À propos des rues de Hünningen …

… Au XIXe siècle, de nombreuses personnes ont émigré vers les nouvelles zones industrielles de la vallée de la Meuse ou de la Ruhr, ou vers l’Amérique, à la recherche d’une vie meilleure et plus facile.

… Jusque dans les années 1950, les jeunes partaient travailler comme valets ou servantes en Wallonie. Leurs revenus contribuaient de manière significative au revenu familial.

… les soldats appelés, qui devaient partir à la guerre tantôt pour l’empereur, tantôt pour le roi, tantôt pour le Führer et la patrie, ont émigré.

…entre 1936 et 1942, de nombreux Juifs ont fui illégalement la terreur inhumaine des nazis en Allemagne (1933-1945) en passant la « frontière verte » pour se réfugier à Bruxelles, Anvers et Londres.

… à partir d’octobre 1944, les habitants de ce village ont fui les horreurs d’une guerre terrible qui a atteint le village avec l’offensive des Ardennes. Huit civils ont été tués. Si l’on ajoute les 25 soldats tombés au combat, cette guerre a coûté la vie à un habitant sur dix du village ou à un jeune sur quatre. Une maison sur deux a été endommagée ou détruite.

Sur ces places de Hünningen…

… se sont toujours retrouvées des personnes qui voulaient participer à la vie de leur village.

… la vie associative a toujours trouvé un large écho. Jusqu’au début du XXIe siècle, 29 associations ont été fondées dans ce village. Aujourd’hui, 17 associations centrées sur le village et trois associations fonctionnant au-delà des limites du village participent plus ou moins activement à la vie du village.

… la volonté de façonner ensemble l’avenir et d’apprendre du passé compliqué a conduit à un nouveau départ très constructif après 1945.

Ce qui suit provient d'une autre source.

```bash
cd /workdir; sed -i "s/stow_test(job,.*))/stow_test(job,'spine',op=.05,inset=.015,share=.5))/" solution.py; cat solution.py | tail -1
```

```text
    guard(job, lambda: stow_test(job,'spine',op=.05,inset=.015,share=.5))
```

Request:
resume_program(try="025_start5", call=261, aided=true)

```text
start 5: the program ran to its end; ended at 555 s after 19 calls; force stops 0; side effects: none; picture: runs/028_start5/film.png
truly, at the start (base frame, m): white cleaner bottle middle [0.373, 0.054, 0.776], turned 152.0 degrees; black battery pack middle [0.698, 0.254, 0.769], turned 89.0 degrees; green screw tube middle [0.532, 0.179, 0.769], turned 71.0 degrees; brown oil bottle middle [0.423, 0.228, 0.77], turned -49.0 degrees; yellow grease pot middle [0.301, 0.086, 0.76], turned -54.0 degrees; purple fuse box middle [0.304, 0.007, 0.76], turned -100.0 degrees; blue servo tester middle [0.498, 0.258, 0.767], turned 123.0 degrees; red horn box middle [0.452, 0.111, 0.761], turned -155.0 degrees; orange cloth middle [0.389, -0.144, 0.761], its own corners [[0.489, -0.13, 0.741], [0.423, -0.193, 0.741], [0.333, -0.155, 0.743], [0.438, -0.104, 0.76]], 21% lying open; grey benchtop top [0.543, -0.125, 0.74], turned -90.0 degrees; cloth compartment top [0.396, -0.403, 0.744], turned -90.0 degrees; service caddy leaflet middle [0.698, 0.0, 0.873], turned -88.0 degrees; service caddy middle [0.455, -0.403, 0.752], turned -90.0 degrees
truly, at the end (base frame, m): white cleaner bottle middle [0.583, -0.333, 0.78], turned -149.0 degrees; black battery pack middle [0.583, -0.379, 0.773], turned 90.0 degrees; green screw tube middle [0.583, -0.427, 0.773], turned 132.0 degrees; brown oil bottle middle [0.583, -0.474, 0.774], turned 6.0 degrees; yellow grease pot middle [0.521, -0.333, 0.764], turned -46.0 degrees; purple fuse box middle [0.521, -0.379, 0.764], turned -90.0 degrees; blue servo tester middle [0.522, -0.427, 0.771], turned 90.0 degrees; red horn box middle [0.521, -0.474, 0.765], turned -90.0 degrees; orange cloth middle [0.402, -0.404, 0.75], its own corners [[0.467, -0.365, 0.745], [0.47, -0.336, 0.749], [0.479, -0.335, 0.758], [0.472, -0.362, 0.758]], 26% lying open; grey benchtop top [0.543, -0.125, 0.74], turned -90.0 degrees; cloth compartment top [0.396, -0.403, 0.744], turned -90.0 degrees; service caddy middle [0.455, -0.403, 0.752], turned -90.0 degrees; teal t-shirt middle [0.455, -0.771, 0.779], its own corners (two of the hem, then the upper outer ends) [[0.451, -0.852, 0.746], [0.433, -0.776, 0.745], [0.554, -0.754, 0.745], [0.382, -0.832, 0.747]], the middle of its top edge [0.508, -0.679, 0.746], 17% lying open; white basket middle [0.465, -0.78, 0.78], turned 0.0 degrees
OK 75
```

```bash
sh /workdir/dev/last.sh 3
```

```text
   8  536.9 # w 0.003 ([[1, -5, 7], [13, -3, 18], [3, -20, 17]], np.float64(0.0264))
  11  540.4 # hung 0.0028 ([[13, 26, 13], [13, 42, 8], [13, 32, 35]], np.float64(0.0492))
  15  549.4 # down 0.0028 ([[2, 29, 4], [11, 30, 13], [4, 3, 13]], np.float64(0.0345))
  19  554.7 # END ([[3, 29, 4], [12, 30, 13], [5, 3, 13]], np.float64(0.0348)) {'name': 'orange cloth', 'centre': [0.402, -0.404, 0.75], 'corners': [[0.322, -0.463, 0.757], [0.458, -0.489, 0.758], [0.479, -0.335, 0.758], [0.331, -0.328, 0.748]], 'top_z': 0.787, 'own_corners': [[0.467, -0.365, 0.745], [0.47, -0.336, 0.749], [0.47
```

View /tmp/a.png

… les habitants de Hünningen recherchent un emploi sûr dans cette région structurellement faible. Au cours de la seconde moitié du XXe siècle, le village agricole s’est transformé en village de banlieue : aujourd’hui, seuls quelques villageois vivent encore de l’agriculture. La plupart gagnent leur vie dans la commune, dans la Communauté germanophone ou dans les environs en tant qu’artisans, ouvriers ou employés. Le nombre de travailleurs indépendants a considérablement augmenté depuis 2000.

… aujourd’hui encore, des gens viennent à Hünningen à la recherche d’une chose :

« une patrie aux frontières »

NL

EEN DORP IN DE EIFEL

Op deze plek …

… woonden al meer dan duizend jaar geleden mensen. De naam van het dorp doet vermoeden dat Hünningen werd gesticht tijdens de tweede kolonisatiegolf van deze regio, tussen 800 en 1000 na Christus.

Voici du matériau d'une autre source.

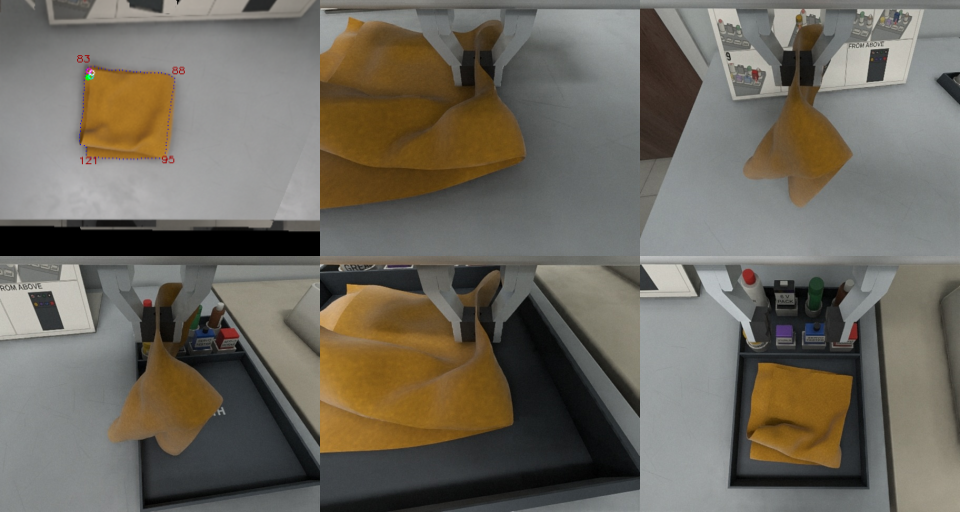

… woonde tot 1572 de scholier van het “hof van Hünningen”, dat voor het eerst in een document uit 1483 wordt genoemd. Dit hof was een belangrijke administratieve eenheid van de aartsbisschop van Trier, die als heer van Schönberg met zijn kasteel probeerde zijn soevereiniteitsrechten ook in het land van Bullange op te leggen tegen de prinsen van Oranje-Nassau (Luxemburg) als feodale heren van St. Vith en de graven van Manderscheid als heren van Schleiden.

… in 1552/53 registreerden Luxemburgse ambtenaren negen huishoudens in een eerste register van huishoudens. Een tweede register uit 1560 laat duidelijk zien dat van de elf huishoudens er negen belastingplichtig waren. In vergelijking met de omliggende dorpen was Huningue in de 16e eeuw dus klein, maar wel welvarender dan gemiddeld.

In deze huizen in Hünningen …

… zochten mensen eeuwenlang een thuis, hoewel deze regio steeds weer speelbal was van de machthebbers en keer op keer door oorlogen werd verwoest.

… woonden bijna uitsluitend boeren toen in 1816/17, 1845 tot 1847 en 1882/83 de laatste grote hongersnoden in deze kale regio woedden.

… vonden de mensen pas door de aanleg van de spoorweg (1885-1912) langzaam aansluiting bij de nieuw ontstane industriegebieden, de groeiende steden en de vooruitgang.

… werd ook de bevolking gegrepen door het overdreven nationalisme van de 19e eeuw. De volkerenoorlogen van de Eerste Wereldoorlog (1914-1918) kostten 22 inwoners van Hünningen het leven.

… in 1920 vernamen ook de inwoners van Hünningen dat ze zonder geheime en vrije volksraadpleging van Duitsland waren losgemaakt en aan het nieuwe vaderland België waren toegevoegd.

… leefden mensen die na 1920 in hun nationale gevoelens heen en weer werden geslingerd tussen het oude en het nieuwe vaderland.

… beleefden de inwoners van Hünningen in 1940 de annexatie van de regio door Hitler-Duitsland. De Tweede Wereldoorlog (1939-1945) en het Ardennenoffensief in 1944/45 kostten in dit dorp 33 opgeroepen soldaten en burgers het leven.

… wonen vandaag de dag mensen die hun eigen leven naar eigen inzicht willen inrichten. Ze laten zich niet meer zo sterk leiden door dorpsconventies en -convenanten als hun voorouders, maar zijn nog steeds verankerd in dorpstradities, die zich echter voortdurend aanpassen.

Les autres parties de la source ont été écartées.